Парадоксально, но вполне буржуазные инстинкты и намерения вроде огромного загородного поместья с большим домом и парком, полями и пастбищами, конюшней и, понятно, прислугой, а также жадное стремление «жить красиво» вполне органично уживались в сознании Лондона с социалистическими убеждениями. Конечно, «социализм» его был тем, что позднее В. И. Ленин, характеризуя другого американского писателя (кстати, друга Лондона) — Эптона Синклера, назвал «социализмом чувства». Но, может быть, как раз потому, что питали Джека Лондона не теории революционной борьбы, а «чувства», его выступления в печати и на публике имели такой резонанс?

Лондон, в полной мере изведав, что такое жизнь «на дне», конечно, «горел ненавистью» к эксплуататорам и капиталистам. Но как и любой огонь, в основе которого лежат эмоции, не мог гореть ровным пламенем. Он то вспыхивал ярким сполохом, то затухал. Один из самых ярких периодов «горения» — 1905–1907 годы. Они насыщены выступлениями, статьями и книгами, в которых Лондон пропагандировал социалистические идеи.
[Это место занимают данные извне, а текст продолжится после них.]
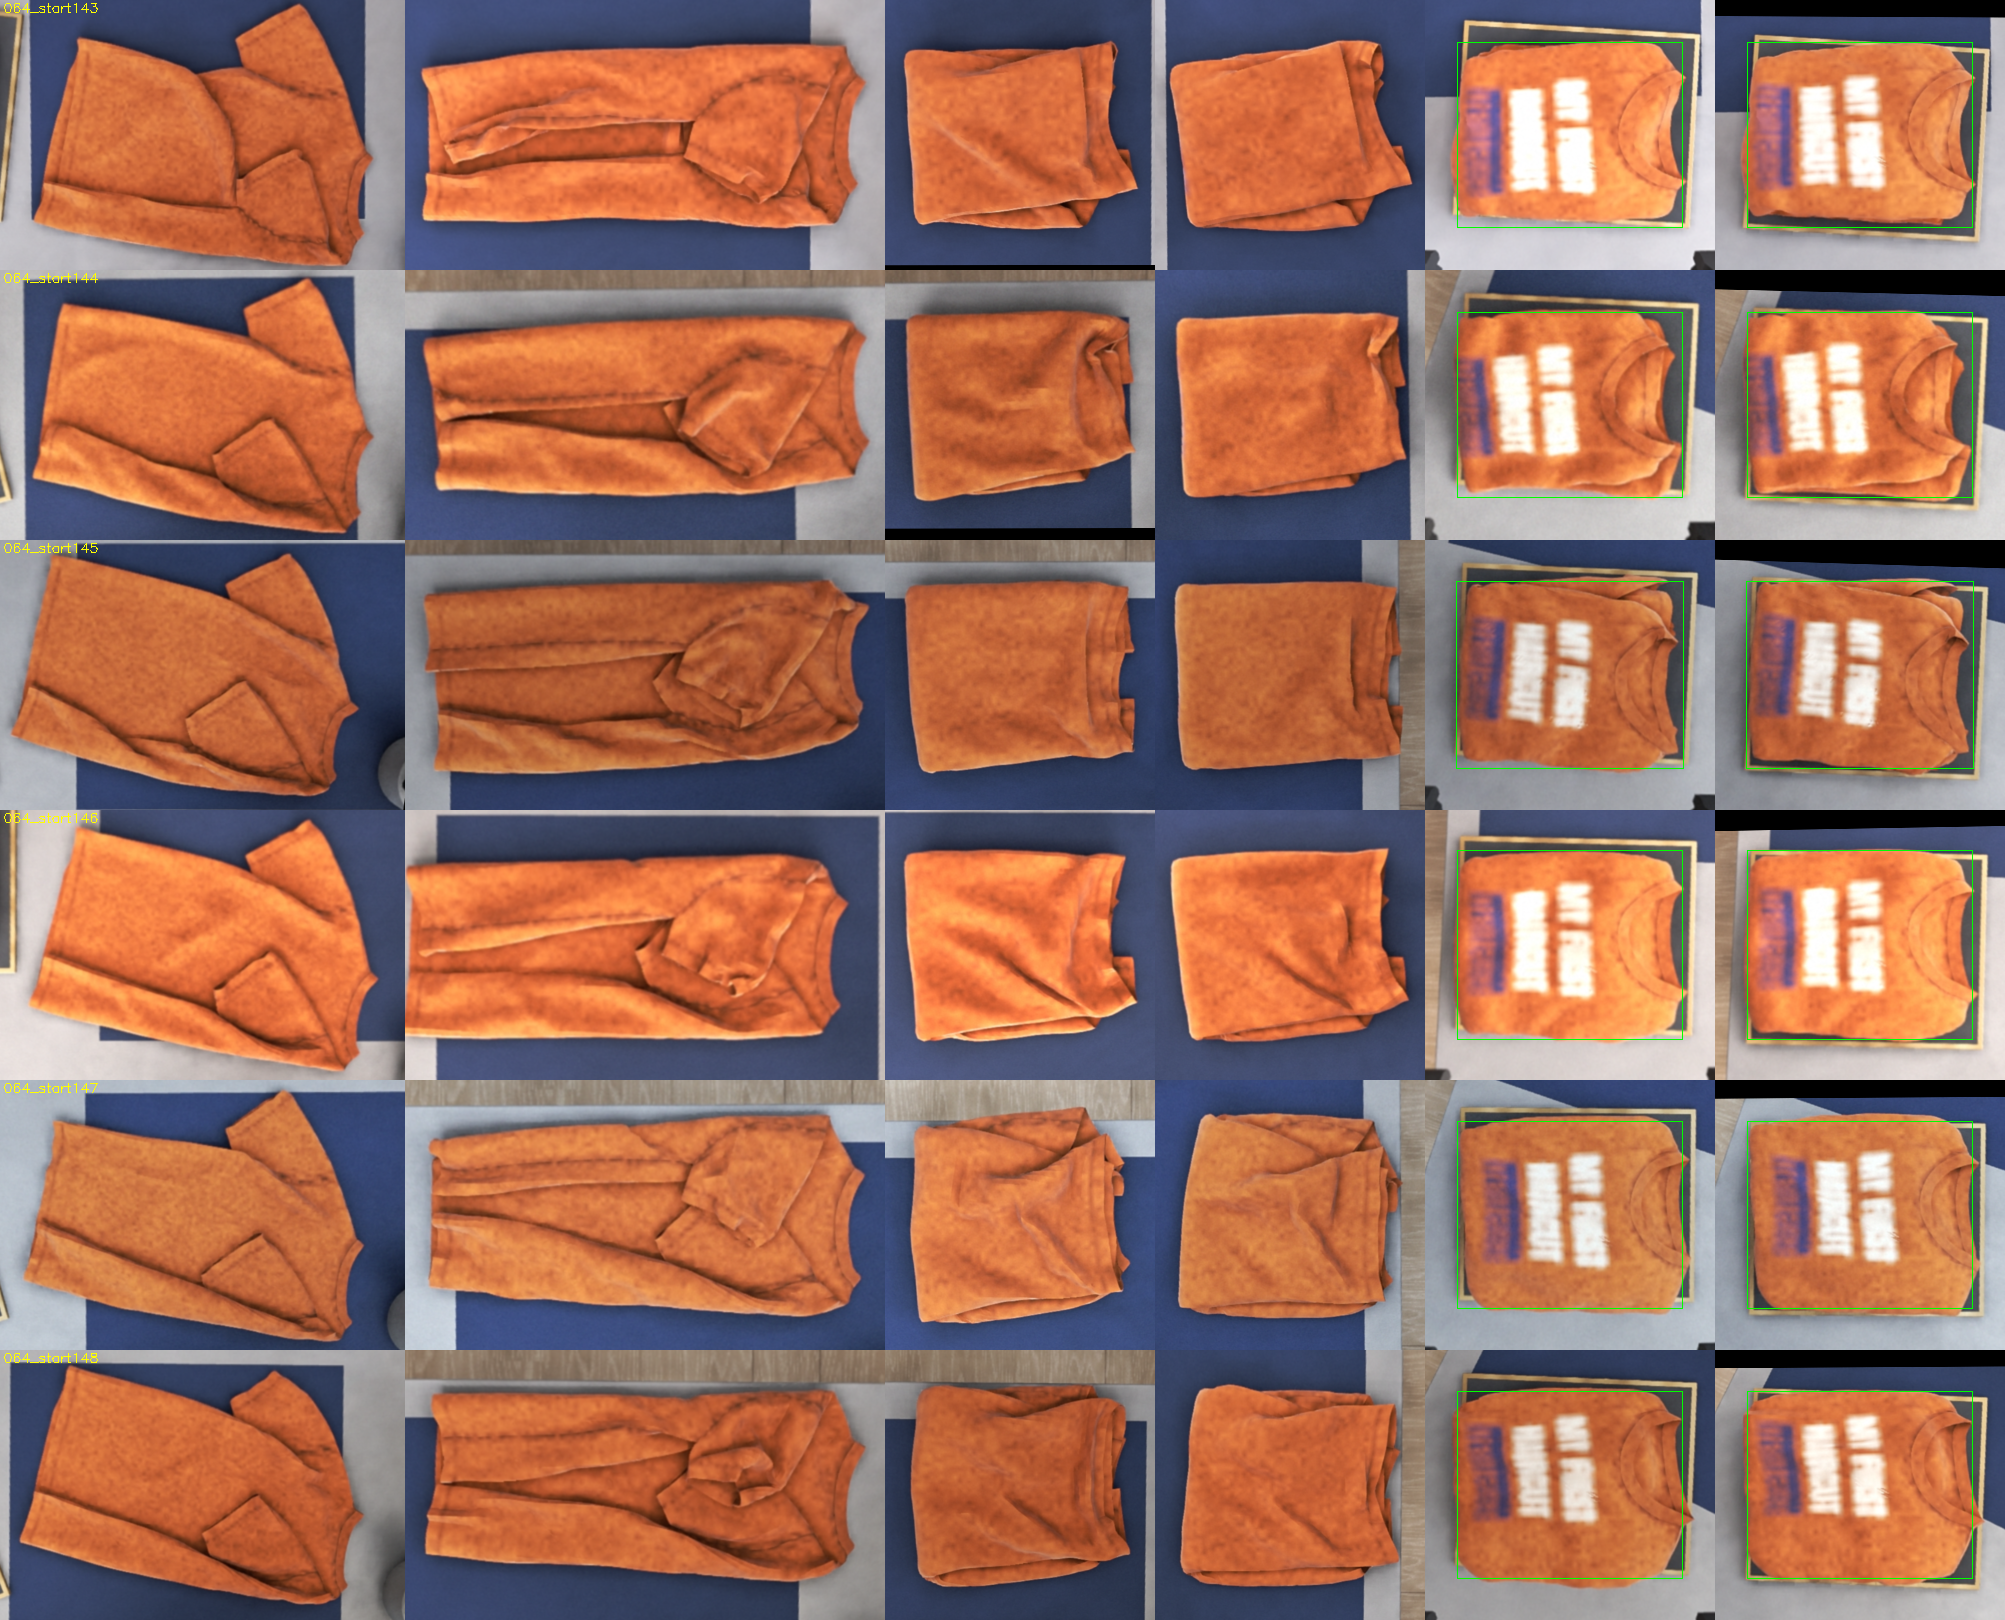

Известный нам Р. Балтроп, английский социалист и автор весьма содержательной биографии Лондона, совершенно справедливо писал: «Джек всегда бурно реагировал на все, чему был непосредственным свидетелем. <…> В январе 1905 года он вновь со свойственной ему пылкостью начал выступать с лекциями о социализме. Одной из причин стал большой и неожиданный успех кандидатов Социалистической партии на посты президента и вице-президента — Дебса и Хэнфорда — на выборах 1904 года — за них было подано почти полмиллиона голосов. В одной только Калифорнии за социалистов проголосовало 35 тысяч человек, в то время как на выборах 1900 года — всего 7575. Другой причиной были волнения, начавшиеся в России. <…> В интервью для “Сан-Франциско икземинер” он сказал, что и японские, и русские социалисты равно его товарищи:

“Для нас, социалистов, не существует национальных, расовых и государственных границ”»[194].

Что касается русских социалистов, то с некоторыми из них Лондон был знаком лично — через посредство Анны Струнской. Да и знал (от нее и от них) о революционной ситуации в России. И неудивительно, что вскоре после Кровавого воскресенья он оказался среди тех, кто организовал сбор пожертвований для русских революционеров. А через несколько дней в выступлении, состоявшемся в городе Стоктоне (там случился скандал, о котором сообщили многие газеты), провозгласил себя единомышленником (в речи он употребил слово посильнее: «братья») тех, кто убивает царских чиновников. В январе состоялась его лекция в Калифорнийском университете в Беркли; она называлась «Революция». В ней он не только поддержал «братьев» в далекой России, но и призвал к революции в Америке.

Пропагандистско-социалистическая активность Лондона в этот период, считают некоторые биографы, была связана с общим подъемом рабочего движения в Америке (это, кстати, справедливо — достаточно вспомнить, что именно тогда сформировалась организация «Индустриальные рабочие мира», возникали другие социалистические движения, кружки и партии — рабочие, студенческие, даже школьные!). Информация о забастовках, протестах, разоблачительные статьи «разгребателей грязи» не могли не подтолкнуть его к действиям, к собственным выступлениям. А они имели и другой эффект — привлекали общественный интерес к писателю, превращали его в публичную, политическую фигуру. В марте в Окленде проходили очередные выборы мэра, и местные социалисты уговорили Лондона баллотироваться (во второй раз!). И хотя он снова проиграл, но теперь его результат был выше — голосов он набрал все-таки больше, чем в 1902-м — 981. Впрочем, многих (даже среди социалистов) отпугивал его радикализм.